Sobre Macaquinhos, George Bataille e cus
Nos últimos dias, tenho acompanhado toda a discussão que cerca a performance Macaquinhos, parte da programação da 17ª Mostra Sesc Cariri de Culturas, em Juazeiro do Norte, no Ceará. Desde a quinta-feira passada, quando o vídeo da apresentação vazou nas redes sociais, a internet está em chamas. Não à toa a polêmica. Em Macaquinhos, o foco principal é a exploração do corpo. Mais precisamente, do ânus. Oito jovens cutucam, assopram e enfiam o dedo no cu um do outro.
Depois da dimensão que a treta tomou, o Sesc Cariri lançou uma nota sobre o espetáculo, alegando que atuou de forma a assegurar que o espetáculo apenas fosse divulgado ao público interessado, que não divulgou imagens etc. etc. A cada nova postagem, milhares de comentários brotam e as críticas vão desde o financiamento do governo de “tamanha baixaria” (fui pesquisar e não é bem assim, o governo não repassou grana pra peça diretamente, mas isso não vem ao caso) até o próprio sentido da arte contemporânea. É o caso de um vídeo famoso que anda circulando nas redes sociais, que passa de 130 mil compartilhamentos. Entre outras revoltas, a mulher questiona “Desde quando cu é arte?”. Para respondermos esta pergunta, precisamos voltar alguns passos. Ou melhor, alguns anos.

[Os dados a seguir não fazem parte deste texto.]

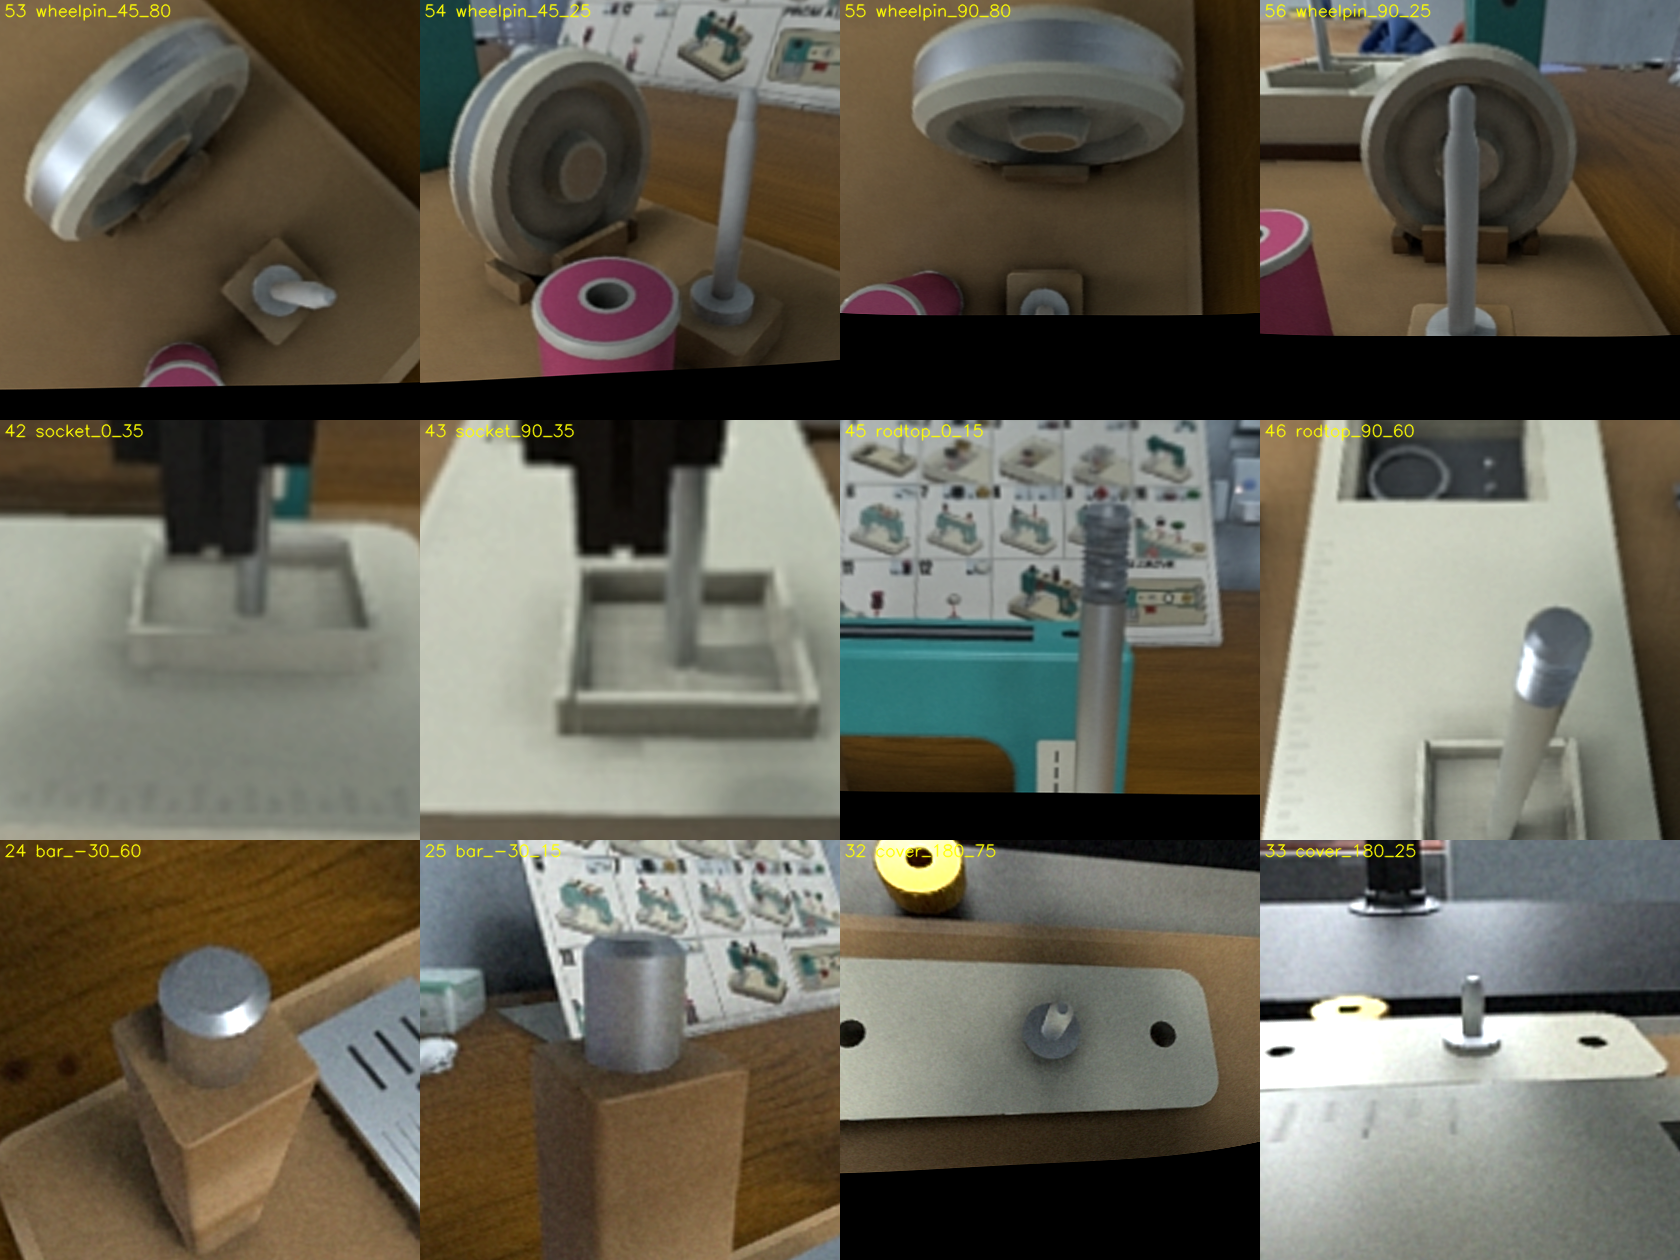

Em 1928, sob o pseudônimo de Lord Auch, George Bataille publica História do Olho. O romance conta a história do narrador, cujo nome não nos é dito, e de sua amiga Simone em meio a seus experimentos sexuais que envolvem, entre outros spoilers que não vou dar, a introdução de um ovo e de um olho de touro no cu. O livro, claro, não foi palatável no início. Bataille testemunhou apenas três edições de sua obra em vida. Duas delas clandestinas. 24 anos depois de concluída, apenas 833 exemplares da obra haviam sido impressos. Atualmente, História do Olho é um clássico. Mais que uma obra sobre o cu, o livro é uma viagem cheia de metáforas à infância de Bataille, filho de um pai cego, e discute a contradição entre o santo e o profano, a moral vigente na época e o limite da sexualidade. Reúne fãs como Yukio Mishima, Michel Foucault, Júlio Cortázar e, principalmente, Roland Barthes, autor de um artigo fodido sobre o livro, que pode ser encontrada na última reimpressão da Cosac Naify.
Segundo o Coletivo Macaquinhos, a performance, que existe desde 2010, é baseada no livro O Povo Brasileiro, de Darcy Ribeiro (que também tem sua obra oprimida no país, apesar de não ter nada a ver com cu), “assumindo a pluralidade do ser brasileiro e trazendo a metáfora do hemisfério sul, representados pelos povos misturados de negro, índios e europeus, no corpo. Questionando a imponência do norte sobre o sul e a ficção criada do entendimento de que o que está em cima é mais importante do que está embaixo, paramos para olhar para o cu, aprender a ir para o cu e aprender com o cu.”
A arte é formada, dentre tantos elementos, por dois principais: estética e mensagem. Muitas vezes, algo incomoda. Ou a estética ou a mensagem. E não raro, as duas. Cabe a nós buscar discerni-las, associando uma à outra e amalgamá-las até que daí surja um significado legítimo que forneça substância para uma análise sincera. Somado a isso, há o fator transitoriedade e a transformação que a arte sofre para atendê-la. O tempo oxigena os símbolos e as representações, a arte se renova. Negar a contemporaneidade, daquilo que é, no caso, destruidor, orgânico e subversivo, é estar deslocado. Não no sentido elegante, mas no antipático. A arte contemporânea comunica a nossa sociedade, por isso dói tanto às vezes percebê-la, percebermo-nos. O pixo, o grafite, a performance são manifestações de todo o acúmulo de cotidianos e problemas que a gente de hoje enfrenta. Me arrisco a dizer que nunca fomos tão honestamente comunicados através da arte como agora.
Não vim comparar as duas coisas, Historia do Olho e Macaquinhos, embora também não queira diminuir a performance. Mas trago o alerta de que talvez estejamos focados demais no cu, limitando a investigação do significado da obra como um todo. No caso de Macaquinhos, realizada [a investigação] de maneira odiosa e mongoloide. A impressão que dá, feita por quem nunca entrou em um teatro e nunca se aprofundou de verdade em um objeto artístico. Ironicamente, coisa de quem geralmente só fica prestando atenção no cu dos outros.